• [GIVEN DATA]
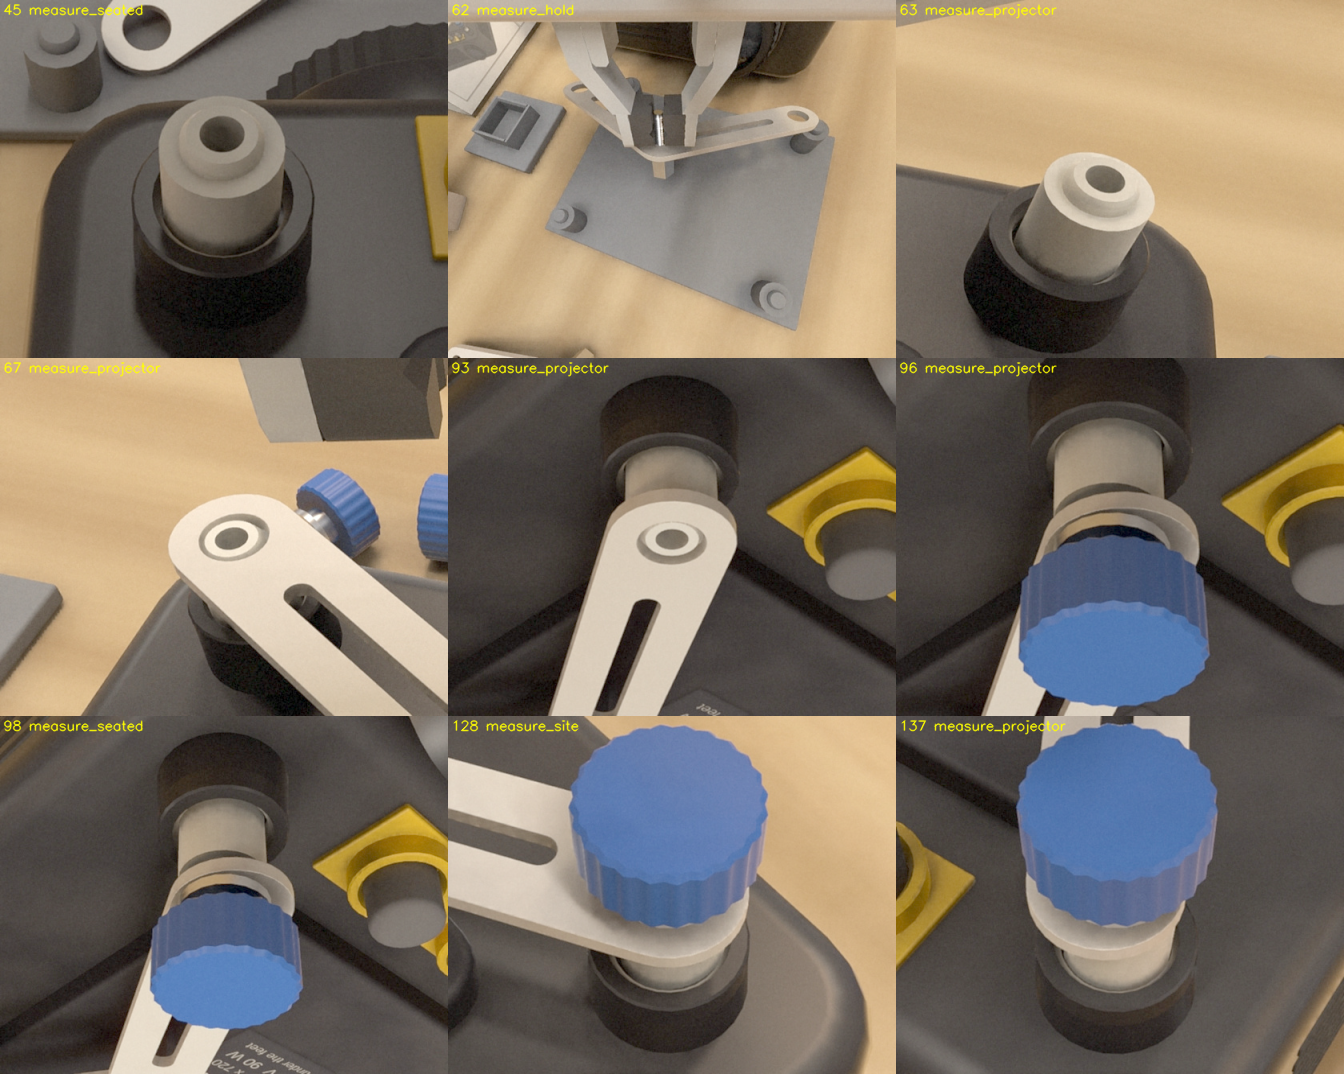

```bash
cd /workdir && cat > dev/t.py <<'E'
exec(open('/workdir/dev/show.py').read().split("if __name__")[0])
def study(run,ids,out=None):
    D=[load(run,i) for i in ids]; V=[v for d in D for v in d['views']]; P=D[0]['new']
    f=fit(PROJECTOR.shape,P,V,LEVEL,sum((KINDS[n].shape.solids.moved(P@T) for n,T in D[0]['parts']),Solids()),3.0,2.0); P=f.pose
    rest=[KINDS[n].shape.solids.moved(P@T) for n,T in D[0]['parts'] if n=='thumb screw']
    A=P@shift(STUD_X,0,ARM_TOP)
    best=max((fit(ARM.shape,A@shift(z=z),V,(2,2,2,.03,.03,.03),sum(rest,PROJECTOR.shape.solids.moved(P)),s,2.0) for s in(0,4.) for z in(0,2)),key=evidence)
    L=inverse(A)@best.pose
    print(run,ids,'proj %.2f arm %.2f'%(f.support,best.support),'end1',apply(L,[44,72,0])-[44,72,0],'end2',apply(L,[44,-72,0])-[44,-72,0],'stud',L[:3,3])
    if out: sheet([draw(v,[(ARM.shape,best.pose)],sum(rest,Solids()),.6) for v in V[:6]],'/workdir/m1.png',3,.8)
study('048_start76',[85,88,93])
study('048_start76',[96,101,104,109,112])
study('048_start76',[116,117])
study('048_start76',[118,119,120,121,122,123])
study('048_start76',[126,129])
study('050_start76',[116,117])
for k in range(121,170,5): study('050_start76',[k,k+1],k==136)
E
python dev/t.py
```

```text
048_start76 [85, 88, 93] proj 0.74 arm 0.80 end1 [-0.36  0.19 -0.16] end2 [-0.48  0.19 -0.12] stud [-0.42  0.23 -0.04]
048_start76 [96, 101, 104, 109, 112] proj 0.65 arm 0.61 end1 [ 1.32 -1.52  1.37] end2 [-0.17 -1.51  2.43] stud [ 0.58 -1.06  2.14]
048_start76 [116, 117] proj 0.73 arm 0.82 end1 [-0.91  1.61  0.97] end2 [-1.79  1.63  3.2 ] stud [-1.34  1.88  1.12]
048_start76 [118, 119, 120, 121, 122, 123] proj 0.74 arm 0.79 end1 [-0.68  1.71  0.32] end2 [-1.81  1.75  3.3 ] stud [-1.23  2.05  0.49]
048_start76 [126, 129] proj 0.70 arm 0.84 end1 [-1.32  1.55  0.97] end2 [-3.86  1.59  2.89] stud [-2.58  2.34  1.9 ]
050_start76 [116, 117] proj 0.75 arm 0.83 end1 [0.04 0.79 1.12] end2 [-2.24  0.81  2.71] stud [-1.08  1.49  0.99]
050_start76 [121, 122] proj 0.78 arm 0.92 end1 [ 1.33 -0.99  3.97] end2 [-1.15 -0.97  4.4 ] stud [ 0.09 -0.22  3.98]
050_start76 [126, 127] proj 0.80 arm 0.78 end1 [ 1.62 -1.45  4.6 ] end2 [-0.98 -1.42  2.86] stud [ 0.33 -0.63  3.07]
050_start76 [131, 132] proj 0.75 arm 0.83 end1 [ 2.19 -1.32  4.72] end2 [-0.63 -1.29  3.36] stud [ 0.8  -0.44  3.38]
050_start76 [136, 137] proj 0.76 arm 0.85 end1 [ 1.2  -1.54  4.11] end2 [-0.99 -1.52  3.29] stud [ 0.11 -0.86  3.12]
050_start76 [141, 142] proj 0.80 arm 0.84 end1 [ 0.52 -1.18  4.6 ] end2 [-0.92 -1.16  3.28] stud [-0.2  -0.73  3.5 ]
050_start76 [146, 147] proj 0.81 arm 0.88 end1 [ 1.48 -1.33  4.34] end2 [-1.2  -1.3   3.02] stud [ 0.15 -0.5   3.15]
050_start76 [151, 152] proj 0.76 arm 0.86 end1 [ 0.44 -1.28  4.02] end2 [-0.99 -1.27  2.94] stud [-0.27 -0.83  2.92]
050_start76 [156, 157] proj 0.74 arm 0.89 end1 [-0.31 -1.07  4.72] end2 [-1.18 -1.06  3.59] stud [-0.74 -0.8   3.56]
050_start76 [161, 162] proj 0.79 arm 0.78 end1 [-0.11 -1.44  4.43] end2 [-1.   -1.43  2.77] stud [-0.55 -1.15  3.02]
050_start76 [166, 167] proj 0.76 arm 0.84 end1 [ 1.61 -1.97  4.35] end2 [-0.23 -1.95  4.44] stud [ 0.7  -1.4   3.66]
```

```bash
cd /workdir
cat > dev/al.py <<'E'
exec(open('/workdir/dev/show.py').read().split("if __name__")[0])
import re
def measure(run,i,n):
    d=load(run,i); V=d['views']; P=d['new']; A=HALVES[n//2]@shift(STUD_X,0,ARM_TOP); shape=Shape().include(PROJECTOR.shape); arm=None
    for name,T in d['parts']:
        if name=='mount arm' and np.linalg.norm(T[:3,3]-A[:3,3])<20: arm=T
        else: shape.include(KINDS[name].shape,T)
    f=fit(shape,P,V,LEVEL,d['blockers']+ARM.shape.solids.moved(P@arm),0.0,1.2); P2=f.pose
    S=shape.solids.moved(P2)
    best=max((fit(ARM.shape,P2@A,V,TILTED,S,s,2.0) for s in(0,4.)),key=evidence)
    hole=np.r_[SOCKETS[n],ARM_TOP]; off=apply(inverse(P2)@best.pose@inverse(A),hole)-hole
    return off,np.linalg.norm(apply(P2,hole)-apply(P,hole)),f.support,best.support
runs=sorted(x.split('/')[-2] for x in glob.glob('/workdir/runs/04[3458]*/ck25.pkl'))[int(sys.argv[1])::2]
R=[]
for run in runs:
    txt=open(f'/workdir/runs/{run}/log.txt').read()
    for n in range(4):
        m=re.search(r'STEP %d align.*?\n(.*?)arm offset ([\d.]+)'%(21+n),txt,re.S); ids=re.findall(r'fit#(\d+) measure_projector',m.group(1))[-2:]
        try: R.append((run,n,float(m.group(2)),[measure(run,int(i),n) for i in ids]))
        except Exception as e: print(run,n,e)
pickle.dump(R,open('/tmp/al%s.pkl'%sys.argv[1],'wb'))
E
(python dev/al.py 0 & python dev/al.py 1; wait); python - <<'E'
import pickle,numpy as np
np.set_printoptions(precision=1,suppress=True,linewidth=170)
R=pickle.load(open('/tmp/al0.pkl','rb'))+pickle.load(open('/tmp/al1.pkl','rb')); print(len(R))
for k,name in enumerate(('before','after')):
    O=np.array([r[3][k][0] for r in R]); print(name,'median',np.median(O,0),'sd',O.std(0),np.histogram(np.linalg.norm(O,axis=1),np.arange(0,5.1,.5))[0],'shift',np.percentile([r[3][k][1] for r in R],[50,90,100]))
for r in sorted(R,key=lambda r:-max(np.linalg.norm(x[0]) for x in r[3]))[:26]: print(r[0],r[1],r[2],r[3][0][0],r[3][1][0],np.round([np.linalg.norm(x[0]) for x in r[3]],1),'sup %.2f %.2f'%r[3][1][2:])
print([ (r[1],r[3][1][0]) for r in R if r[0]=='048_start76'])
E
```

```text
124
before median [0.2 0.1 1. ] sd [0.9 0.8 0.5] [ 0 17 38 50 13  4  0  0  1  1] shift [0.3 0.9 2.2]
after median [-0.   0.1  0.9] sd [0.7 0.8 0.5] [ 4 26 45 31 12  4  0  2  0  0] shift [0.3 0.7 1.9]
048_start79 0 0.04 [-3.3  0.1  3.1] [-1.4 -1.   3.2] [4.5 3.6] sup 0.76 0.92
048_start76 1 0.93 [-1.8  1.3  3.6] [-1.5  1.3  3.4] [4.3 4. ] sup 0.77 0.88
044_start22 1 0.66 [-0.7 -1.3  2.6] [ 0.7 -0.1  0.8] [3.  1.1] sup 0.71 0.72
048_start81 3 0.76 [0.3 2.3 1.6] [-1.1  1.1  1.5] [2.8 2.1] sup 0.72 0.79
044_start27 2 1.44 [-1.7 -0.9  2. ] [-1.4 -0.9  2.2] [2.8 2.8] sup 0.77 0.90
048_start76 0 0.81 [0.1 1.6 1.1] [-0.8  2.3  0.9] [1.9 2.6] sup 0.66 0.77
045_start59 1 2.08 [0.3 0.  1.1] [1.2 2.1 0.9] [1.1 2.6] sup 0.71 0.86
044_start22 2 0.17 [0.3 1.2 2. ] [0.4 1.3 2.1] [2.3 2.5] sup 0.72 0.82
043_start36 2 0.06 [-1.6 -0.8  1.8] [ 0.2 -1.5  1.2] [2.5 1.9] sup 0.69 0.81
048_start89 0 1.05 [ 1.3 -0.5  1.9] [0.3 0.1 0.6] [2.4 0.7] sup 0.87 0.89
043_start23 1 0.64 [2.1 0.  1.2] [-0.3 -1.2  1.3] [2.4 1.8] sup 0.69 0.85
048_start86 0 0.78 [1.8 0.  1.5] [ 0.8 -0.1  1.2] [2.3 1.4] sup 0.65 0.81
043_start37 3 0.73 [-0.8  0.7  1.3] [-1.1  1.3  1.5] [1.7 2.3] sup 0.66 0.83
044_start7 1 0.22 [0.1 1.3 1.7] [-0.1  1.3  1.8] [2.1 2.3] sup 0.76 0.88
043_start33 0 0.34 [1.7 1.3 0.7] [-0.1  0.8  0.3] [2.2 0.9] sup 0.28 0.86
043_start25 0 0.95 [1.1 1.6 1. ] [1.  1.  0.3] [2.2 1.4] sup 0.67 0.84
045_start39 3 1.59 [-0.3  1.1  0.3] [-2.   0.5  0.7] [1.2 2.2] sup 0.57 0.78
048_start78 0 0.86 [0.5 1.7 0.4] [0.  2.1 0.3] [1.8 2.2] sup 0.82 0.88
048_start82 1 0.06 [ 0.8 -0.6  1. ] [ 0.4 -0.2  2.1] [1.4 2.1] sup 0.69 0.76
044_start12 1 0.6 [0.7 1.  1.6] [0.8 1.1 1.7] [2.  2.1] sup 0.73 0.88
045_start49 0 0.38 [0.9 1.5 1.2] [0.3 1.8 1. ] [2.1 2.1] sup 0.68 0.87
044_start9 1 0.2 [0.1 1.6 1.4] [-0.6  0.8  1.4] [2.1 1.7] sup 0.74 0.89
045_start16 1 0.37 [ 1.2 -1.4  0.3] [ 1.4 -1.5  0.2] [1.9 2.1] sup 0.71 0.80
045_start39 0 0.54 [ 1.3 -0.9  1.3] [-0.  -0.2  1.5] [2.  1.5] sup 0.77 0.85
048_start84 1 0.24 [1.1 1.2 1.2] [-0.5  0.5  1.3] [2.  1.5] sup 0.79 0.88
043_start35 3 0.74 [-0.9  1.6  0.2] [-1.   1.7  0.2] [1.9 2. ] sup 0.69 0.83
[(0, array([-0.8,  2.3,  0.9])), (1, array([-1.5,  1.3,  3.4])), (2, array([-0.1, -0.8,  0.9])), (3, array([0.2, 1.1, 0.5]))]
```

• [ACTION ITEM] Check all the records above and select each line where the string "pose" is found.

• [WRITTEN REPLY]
    f=fit(PROJECTOR.shape,P,V,LEVEL,sum((KINDS[n].shape.solids.moved(P@T) for n,T in D[0]['parts']),Solids()),3.0,2.0); P=f.pose
    L=inverse(A)@best.pose
    if out: sheet([draw(v,[(ARM.shape,best.pose)],sum(rest,Solids()),.6) for v in V[:6]],'/workdir/m1.png',3,.8)
    f=fit(shape,P,V,LEVEL,d['blockers']+ARM.shape.solids.moved(P@arm),0.0,1.2); P2=f.pose
    hole=np.r_[SOCKETS[n],ARM_TOP]; off=apply(inverse(P2)@best.pose@inverse(A),hole)-hole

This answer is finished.